An algorithm for phase restoration which provides state-of-the-art results in the restoration of InSAR and MRI interferograms; a multi-resolution windowed Fourier filter for phase denoising that outperforms the state-of-the-art InPhase denoising algorithms; a framework tailored to class-specific image deblurring which outperforms several generic techniques; a framework which handles deblurring for natural images with high noise levels; improved iterative sparse recovery approaches; a framework able to practically combine a CNN with a non-local self- similarity based filter, achieving state of the art performance in image denoising.
Sparse coding and dictionary learning algorithms for nonlinear measurements such as audio clipping and quantization were developed; a new method for audio event detection from weakly labelled, minimal data; a deep learning architecture for robust singing voice separation and an algorithm that allows us to examine how deep learning modules process audio data for audio separation.

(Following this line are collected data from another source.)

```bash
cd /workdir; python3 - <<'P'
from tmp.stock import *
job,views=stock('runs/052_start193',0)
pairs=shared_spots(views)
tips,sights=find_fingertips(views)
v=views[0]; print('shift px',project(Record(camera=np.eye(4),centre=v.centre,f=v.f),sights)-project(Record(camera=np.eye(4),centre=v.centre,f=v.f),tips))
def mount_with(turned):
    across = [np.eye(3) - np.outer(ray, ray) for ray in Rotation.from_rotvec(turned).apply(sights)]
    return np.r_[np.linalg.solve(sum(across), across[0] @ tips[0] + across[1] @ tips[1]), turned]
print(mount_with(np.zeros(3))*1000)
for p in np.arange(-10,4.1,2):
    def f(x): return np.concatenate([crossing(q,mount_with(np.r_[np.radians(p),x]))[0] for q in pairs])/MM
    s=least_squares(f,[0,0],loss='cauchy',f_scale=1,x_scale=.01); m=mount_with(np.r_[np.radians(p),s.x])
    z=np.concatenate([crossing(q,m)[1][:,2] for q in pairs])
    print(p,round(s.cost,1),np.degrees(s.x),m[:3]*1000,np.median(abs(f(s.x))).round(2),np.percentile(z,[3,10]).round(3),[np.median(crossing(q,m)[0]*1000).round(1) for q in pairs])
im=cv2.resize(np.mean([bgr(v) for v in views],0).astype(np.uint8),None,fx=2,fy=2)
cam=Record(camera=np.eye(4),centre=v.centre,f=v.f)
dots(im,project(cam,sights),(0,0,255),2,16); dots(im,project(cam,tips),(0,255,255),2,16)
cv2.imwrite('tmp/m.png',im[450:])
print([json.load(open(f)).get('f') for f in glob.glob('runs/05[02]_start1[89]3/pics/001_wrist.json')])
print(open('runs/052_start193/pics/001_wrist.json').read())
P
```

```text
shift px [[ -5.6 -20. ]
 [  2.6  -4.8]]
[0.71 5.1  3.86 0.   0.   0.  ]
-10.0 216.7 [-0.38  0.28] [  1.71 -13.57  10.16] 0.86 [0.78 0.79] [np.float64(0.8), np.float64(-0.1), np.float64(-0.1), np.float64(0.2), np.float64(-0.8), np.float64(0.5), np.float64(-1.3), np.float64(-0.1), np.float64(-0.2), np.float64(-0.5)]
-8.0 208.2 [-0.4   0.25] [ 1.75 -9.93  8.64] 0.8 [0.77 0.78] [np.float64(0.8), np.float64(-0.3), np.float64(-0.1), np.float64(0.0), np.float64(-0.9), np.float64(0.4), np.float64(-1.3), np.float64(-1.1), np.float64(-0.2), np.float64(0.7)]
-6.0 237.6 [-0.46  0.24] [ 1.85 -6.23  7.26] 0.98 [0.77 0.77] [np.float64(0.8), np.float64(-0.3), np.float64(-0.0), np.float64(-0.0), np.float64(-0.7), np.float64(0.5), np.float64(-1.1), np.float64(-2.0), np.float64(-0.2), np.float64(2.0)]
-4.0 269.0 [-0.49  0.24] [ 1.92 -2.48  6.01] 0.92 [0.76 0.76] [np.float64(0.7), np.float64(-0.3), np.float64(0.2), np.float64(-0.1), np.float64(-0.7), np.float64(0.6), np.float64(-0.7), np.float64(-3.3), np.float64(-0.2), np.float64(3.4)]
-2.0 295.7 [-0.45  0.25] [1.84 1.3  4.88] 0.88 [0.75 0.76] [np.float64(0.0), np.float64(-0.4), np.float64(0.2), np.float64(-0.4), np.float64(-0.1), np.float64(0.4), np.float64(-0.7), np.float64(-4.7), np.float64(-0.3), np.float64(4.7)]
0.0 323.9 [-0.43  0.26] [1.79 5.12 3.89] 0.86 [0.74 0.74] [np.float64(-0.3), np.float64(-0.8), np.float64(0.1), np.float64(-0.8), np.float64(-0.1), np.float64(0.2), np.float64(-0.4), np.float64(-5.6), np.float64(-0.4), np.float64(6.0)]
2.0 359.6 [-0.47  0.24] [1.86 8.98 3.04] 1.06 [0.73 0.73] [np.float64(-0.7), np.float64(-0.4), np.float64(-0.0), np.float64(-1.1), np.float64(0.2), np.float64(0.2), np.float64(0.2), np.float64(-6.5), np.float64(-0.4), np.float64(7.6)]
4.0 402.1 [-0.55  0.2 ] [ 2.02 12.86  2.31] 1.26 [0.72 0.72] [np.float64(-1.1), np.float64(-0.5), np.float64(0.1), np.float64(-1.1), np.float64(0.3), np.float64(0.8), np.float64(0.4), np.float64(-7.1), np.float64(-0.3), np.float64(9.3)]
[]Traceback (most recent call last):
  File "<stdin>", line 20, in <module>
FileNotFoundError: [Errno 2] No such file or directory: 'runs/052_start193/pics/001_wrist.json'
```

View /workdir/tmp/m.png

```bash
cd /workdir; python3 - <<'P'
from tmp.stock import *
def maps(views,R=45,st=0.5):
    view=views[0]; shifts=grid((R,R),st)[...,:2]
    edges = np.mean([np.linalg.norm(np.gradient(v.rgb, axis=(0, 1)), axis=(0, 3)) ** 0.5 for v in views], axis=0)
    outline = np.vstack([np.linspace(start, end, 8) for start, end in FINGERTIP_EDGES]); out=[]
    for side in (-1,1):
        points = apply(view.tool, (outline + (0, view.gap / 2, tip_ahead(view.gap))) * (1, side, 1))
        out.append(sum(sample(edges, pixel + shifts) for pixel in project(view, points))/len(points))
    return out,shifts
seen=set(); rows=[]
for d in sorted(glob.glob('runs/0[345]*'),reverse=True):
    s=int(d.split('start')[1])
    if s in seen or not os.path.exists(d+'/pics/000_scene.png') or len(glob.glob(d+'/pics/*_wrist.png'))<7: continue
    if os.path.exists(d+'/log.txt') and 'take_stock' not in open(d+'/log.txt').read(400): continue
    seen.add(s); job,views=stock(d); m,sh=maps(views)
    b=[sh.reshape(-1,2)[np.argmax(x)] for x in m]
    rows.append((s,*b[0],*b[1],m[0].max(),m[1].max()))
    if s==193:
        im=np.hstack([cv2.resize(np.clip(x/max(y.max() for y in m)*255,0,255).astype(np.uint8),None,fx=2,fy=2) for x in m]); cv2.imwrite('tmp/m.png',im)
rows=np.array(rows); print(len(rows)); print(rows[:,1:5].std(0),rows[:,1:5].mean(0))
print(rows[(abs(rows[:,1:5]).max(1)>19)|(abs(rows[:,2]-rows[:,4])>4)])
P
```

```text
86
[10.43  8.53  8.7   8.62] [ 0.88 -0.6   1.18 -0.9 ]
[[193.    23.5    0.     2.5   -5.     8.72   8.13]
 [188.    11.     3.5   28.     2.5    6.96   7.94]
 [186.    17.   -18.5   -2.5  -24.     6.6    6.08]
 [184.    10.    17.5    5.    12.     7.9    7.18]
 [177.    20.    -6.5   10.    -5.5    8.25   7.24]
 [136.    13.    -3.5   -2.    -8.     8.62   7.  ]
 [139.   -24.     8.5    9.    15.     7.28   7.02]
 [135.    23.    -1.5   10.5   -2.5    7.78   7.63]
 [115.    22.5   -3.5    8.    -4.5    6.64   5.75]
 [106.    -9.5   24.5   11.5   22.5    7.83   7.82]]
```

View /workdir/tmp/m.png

A deep learning model able to learn spatio-temporal signals on graphs which shows state of the art results on natural language modelling and brain network analysis; A fast and scalable method for anomaly detection in the dynamics of large time-evolving graphs with applications to Web and social networks; Unsupervised pre-training for Echo State Networks that outperform generic approaches relying on random initialization; Unsupervised event detection using the dynamics of Web and social networks.
These advances will lead to: faster MRI scans so greater patient comfort; a better understanding of the human brain; clearer photos and images for medical and industry applications; better audio quality; machines that can listen and help humans who can’t or aren’t there to hear. In addition, the advances in core algorithms and beyond traditional signals underpin these technologies, giving new ways to look at highly interconnected data, like social networks.